As acomodações, destinadas aos animais e a diversos arrumos, sucediam-se lá para dentro, separadas em lojas, quando no piso térreo, ou sótãos, quando no de cima. Havia o sótão das batatas e das cebolas, onde estas se dispunham em réstias e as outras se espalhavam pelo chão sobre sacas de sarapilheira. O "palheiro" ficava igualmente num sótão, localizado numa grande arrecadação de passagem, de alto pé direito onde, em cima, se colocavam os fardos de palha ou erva seca e por baixo residia a pobre mula, quase às escuras, por vezes acompanhada de uma vaca ou boi quando, não sei porquê, passavam acidentalmente lá por casa

Mas havia também um sótão como todos os que conhecemos, onde se guardavam as velharias, móveis antigos, alguns bons demais para estarem a uso, argumento formidável que só poderia vir da boca da avó (não era ironia,os móveis eram de facto bons) objectos de uso pessoal, espelhos e quadros provenientes de um primo de um bisavô de Tomar, que fora criado de quarto do rei D.Luís, o qual lhe teria dado aquelas prendas – a importância que se dava aquilo era nenhuma!, uma pequena arca encoirada a que eu sempre aspirei e que os deuses, invejosos, mais tarde terão desviado para o Olimpo, e outras coisas consideradas sem préstimo de momento, tudo envolto nos competentes reposteiros tecidos pelas aranhas, mas que eu não hesitava em transpor para entrar naquele mundo maravilhoso, onde havia, entre outros tesouros uma arca cheia de revistas de moda dos anos trinta e quarenta e de livros antigos, alguns escolares, que eu adorava folhear.

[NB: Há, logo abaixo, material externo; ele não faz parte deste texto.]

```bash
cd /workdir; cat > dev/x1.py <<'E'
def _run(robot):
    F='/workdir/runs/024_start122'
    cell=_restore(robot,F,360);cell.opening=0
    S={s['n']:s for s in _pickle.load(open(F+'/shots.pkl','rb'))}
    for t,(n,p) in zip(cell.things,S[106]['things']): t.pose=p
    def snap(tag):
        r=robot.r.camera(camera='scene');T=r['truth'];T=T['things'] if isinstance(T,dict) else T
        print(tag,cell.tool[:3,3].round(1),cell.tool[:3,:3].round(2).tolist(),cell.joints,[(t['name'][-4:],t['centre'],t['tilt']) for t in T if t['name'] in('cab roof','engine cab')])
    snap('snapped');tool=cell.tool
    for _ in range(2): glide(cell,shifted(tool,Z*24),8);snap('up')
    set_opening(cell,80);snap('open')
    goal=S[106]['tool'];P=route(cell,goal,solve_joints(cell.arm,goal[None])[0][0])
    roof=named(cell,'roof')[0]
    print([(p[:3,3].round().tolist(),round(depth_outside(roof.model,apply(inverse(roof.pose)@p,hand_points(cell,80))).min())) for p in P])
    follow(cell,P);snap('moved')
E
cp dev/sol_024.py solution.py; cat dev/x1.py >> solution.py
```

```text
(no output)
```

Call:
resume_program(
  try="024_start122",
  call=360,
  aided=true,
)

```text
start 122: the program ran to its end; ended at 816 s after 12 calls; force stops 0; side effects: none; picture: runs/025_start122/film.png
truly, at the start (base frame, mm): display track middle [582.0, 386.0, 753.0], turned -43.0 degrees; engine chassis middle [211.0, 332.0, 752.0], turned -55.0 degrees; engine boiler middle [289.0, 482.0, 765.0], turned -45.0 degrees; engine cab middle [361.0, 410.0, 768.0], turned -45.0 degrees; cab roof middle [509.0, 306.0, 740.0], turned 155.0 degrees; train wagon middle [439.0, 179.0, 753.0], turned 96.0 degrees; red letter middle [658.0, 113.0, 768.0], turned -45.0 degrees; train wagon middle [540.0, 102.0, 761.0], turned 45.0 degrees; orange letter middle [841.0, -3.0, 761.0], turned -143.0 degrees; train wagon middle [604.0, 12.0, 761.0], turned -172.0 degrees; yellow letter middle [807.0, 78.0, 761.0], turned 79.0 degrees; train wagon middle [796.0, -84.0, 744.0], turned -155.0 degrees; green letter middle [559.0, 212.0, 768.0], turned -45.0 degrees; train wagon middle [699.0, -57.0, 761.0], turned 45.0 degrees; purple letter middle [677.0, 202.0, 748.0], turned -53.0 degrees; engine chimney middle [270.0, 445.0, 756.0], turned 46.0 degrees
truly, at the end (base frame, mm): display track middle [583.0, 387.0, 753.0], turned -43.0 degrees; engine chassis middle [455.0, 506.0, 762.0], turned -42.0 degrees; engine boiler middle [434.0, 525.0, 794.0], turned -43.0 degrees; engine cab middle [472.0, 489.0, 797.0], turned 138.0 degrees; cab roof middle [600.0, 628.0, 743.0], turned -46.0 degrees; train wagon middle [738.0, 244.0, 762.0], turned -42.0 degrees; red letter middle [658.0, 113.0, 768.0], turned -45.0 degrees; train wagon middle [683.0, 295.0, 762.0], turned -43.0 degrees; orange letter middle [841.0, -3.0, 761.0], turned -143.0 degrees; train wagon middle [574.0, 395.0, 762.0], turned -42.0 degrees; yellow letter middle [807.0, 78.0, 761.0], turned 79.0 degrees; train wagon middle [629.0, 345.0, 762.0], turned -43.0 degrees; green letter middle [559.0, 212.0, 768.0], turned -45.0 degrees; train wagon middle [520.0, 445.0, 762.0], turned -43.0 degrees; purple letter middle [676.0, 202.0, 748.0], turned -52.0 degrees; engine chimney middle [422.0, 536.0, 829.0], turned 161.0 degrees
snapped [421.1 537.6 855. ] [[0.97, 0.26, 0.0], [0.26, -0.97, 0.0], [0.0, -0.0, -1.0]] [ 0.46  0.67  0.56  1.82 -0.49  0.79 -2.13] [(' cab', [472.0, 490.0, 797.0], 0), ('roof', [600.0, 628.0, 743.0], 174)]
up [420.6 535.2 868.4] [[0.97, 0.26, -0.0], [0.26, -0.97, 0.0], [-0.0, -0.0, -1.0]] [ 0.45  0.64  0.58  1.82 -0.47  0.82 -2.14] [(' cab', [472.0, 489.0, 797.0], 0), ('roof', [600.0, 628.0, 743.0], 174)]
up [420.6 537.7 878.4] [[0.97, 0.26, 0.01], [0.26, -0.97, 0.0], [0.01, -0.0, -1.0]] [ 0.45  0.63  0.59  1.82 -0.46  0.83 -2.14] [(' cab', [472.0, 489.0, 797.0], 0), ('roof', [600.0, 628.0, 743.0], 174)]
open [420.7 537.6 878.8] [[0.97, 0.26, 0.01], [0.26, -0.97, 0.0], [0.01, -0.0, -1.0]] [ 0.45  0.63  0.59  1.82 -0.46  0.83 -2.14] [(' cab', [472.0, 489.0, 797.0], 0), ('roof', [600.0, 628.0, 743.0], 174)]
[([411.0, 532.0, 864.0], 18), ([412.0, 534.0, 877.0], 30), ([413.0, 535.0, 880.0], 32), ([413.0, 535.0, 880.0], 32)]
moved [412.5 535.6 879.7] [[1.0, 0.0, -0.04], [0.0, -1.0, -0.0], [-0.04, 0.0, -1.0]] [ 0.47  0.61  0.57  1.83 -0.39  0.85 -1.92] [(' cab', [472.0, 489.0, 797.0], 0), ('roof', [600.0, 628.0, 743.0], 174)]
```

Por baixo existia o celeiro, onde, dentro de grandes arcas de madeiras repousavam o milho e o feijão, que se mediam através de caixas de madeira – “os alqueires” - cada uma com seu tamanho correspondente a determinada capacidade que se media precisamente em alqueires. Já o azeite, ali também guardado em talhas de barro, media-se em almudes e, talvez por isso, as bilhas de latão com tampa, de diversos tamanhos, nas quais também se colocava o azeite, se designavam genericamente por “almudes”. Mas estas antigas unidades de medida, o alqueire e o almude, seriam só usadas por hábito e para uso doméstico, já tinham sido ultrapassados, oficialmente,  pelo litro e pelo quilograma, pois também existiam uma balança e um "litro" se a intenção fosse vender.
O pátio lá atrás, onde também havia um poço com nora e um tanque, onde a prima Anita lavava a roupa, estava rodeado de alpendres, um aberto com gamelas baixas onde se avistavam as cabeças dos porcos sempre ocupados a comer, e onde, mesmo ao lado, descansavam há décadas as enormes galeras cheias de pó, antigos carros puxados por bois que tinham servido para transporte de mercadorias entre a estação local de caminhos de ferro e Tomar. Nos alpendres fechados, situava-se, num, o forno onde, depois de amassado pela Celeste, se fazia o pão ao sábado, no outro, ao lado, era o local onde se preparavam os alimentos que requeriam mais espaço e provocavam sujidade, se matavam e depenavam as galinhas, se faziam as compotas, as caldas de tomate e pimento para todo o ano, a avó fazia queijo fresco quando havia leite de cabra ou ovelha, apertando com as duas mãos a coalhada até sair o soro e colocando-a depois em cinchos de aluminio, se retalhavam azeitonas e cortavam finas as couves incapazes para a cozinha, misturando-as com farelo para dar às galinhas. 
Quando passaram a ser servidas à mesa dos restaurantes as migas com couve como fazendo parte da “cozinha tradicional portuguesa”, não pude deixar de recordar em como era percursor e requintado o menu das galinhas de Porto da Lage. Aliás, eram mesmo bem tratadas, aquelas galinhas. Passavam o dia numa capoeira grande e arejada neste pátio e, quando se punha o sol, abria-se-lhes a porta e elas iam sozinhas, atravessando o redil das cabras e ovelhas e o palheiro da mula, até ao pátio da frente onde se situava o seu dormitório todo emparedado, que as mantinha fora do alcance dos predadores. 
Por essa hora, também os pombos estavam de regresso de um longo dia fora de casa e aguardavam que lhes fosse aberta uma guarita no mesmo local para, um a um, por uma ordem que só eles saberiam, se instalarem para dormir.
Era aquele o último, talvez único, acto que, a avó ou eu, estávamos obrigadas antes de “ir para cima”, fechar a porta do galinheiro e a guarita dos pombos. O que não queria dizer que o avô não fosse, depois, confirmar quando “fechasse tudo”.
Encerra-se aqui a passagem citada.